O fato de na obra de Schopenhauer a liberdade se defrontar diretamente com a necessidade já demonstra claramente que a liberdade tem um limite e que a questão da liberdade é a questão do livre-arbítrio, isto é, da decisão entre a liberdade e a necessidade. A liberdade, neste caso, não é algo imperativo, não é ela mesma uma necessidade. A necessidade foi dissociada dela na medida em que, acima da necessidade humana de liberdade, está a obediência a Deus, isto é, a liberdade no sentido religioso, o que será o grande dilema de todo o cristianismo no que diz respeito ao livre-arbítrio, na medida de se saber até que ponto a liberdade é permitida ou proibida.

Neste ponto, tornamos novamente a Platão e no sincretismo de Sócrates com Cristo produzido pelo cristianismo, ambos condenados, ambos mortos pelo que acreditavam, ambos vistos como "heróis", porém, aquele no sentido heroico grego de conquista da liberdade e este, porém, no sentido heroico de perda da liberdade, posto que se Cristo salva, todos devem contudo ser obedientes à sua religião para serem salvos. Cristo, neste sentido, difere de Sócrates que não prende ninguém nem tão pouco quer salvar ninguém como todo filósofo, e passa a ser a expressão de toda e qualquer lei, religiosa, moral ou política, a qual permite ou proíbe a liberdade por meio de um livre-arbítrio. O que a liberdade é vista de modo paradoxal em relação a isto, como observa muito bem Schopenhauer, pois a liberdade advinda do livre-arbítrio em relação à lei é tanto positiva como negativa, e, para ele, muito mais negativa diante de seu pessimismo.

O que se coloca como lei à liberdade é propriamente a necessidade de se pôr um limite à liberdade, a necessidade da liberdade ser limitada, ou ainda, mais propriamente, a necessidade ela mesma como um limite à liberdade. Isto é, tudo aquilo que se colocara anteriormente como responsabilidade, respeito, obediência em relação a Deus é colocado como necessidade ou lei necessária a qual, caso não seja, colocada como limite à liberdade, coloca-se como culpa, a pena, a punição. A questão, todavia, é porque a liberdade é limitada, isto é, porque mesmo sendo tão necessária à lei, ela deve ser vista sempre com ressalva, porque tão positiva em tudo que ela permite, ela se torna tão negativa, enfim, porque ao mesmo tempo que ela é afirmada ela é negada.

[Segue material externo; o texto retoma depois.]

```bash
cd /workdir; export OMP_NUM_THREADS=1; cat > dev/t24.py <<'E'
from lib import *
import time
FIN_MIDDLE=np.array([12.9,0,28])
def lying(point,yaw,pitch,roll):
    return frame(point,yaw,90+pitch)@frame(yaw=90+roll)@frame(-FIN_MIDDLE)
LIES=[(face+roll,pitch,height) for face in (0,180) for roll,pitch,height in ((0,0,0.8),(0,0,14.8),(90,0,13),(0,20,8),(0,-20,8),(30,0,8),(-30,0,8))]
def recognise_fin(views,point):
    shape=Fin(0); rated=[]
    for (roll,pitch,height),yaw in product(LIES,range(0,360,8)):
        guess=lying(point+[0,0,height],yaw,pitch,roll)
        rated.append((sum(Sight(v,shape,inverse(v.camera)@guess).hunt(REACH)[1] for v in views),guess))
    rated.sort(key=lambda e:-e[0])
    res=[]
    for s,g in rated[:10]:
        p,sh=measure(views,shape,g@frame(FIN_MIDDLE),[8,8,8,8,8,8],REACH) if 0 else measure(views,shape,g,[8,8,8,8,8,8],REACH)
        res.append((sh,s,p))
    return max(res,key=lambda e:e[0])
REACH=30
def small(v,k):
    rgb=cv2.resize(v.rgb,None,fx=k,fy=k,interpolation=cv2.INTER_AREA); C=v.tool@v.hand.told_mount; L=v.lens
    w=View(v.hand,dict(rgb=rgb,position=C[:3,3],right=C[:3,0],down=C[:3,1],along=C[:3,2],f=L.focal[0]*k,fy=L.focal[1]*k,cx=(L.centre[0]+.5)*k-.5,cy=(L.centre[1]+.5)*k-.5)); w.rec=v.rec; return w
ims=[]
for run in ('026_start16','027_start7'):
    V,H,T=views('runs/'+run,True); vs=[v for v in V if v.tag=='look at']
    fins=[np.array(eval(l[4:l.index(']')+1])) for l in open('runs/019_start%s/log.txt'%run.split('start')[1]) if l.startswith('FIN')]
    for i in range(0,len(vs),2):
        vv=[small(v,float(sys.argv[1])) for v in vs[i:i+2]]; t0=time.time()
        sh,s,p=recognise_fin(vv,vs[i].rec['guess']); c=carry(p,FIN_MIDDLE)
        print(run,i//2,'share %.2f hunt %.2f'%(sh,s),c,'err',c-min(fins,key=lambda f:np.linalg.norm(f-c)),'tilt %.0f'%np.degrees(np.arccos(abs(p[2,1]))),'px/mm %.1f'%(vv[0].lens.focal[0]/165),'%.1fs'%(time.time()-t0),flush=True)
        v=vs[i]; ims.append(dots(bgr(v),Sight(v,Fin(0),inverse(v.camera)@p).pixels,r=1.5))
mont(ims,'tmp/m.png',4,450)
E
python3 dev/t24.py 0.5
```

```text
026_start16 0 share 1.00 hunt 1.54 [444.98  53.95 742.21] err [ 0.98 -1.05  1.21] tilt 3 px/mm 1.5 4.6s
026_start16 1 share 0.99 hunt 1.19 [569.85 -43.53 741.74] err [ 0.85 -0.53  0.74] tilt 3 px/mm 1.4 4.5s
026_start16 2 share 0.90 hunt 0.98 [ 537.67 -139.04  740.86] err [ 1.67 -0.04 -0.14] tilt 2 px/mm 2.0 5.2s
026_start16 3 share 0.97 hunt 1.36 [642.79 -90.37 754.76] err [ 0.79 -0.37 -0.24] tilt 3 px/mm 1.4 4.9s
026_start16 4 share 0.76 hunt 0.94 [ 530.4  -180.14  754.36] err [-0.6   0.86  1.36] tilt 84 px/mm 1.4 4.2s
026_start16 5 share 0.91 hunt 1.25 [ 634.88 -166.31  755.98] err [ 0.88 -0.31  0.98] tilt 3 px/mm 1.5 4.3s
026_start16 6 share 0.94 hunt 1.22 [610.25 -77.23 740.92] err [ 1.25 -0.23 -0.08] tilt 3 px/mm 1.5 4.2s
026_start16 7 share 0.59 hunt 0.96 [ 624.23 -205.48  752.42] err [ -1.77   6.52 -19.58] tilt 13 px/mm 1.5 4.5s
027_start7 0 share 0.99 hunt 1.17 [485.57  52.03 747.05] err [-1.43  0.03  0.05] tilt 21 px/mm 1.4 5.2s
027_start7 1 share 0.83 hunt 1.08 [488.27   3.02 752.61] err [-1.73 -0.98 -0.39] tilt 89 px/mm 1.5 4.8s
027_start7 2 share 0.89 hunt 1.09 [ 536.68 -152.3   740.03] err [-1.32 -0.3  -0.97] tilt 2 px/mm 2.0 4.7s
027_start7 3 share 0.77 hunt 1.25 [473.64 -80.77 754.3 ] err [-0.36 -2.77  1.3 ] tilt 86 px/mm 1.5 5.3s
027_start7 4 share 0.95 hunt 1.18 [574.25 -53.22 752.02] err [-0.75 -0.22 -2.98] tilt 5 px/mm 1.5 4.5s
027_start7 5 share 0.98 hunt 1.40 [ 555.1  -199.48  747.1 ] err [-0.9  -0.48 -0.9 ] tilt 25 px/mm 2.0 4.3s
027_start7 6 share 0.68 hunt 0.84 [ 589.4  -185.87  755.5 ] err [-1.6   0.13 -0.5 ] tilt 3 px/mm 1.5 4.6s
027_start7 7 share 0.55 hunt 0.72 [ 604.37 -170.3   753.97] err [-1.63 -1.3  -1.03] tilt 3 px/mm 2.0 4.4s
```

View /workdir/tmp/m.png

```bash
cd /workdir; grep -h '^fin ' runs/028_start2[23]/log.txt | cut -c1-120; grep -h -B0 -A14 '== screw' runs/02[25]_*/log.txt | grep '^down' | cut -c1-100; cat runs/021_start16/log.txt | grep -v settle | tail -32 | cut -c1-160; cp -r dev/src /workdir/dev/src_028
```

...Eros: o mais belo entre Deuses imortais,
solta-membros dos Deuses todos e dos homens todos
ele doma no peito o espírito e a prudente vontade.
(Hesíodo, 1992, p. 111, vv. 120-22)
Ninguém expressou melhor a liberdade do que Hesíodo em sua Teogonia e ninguém depois dele deixou de perceber a necessidade e porque de um limite a ela.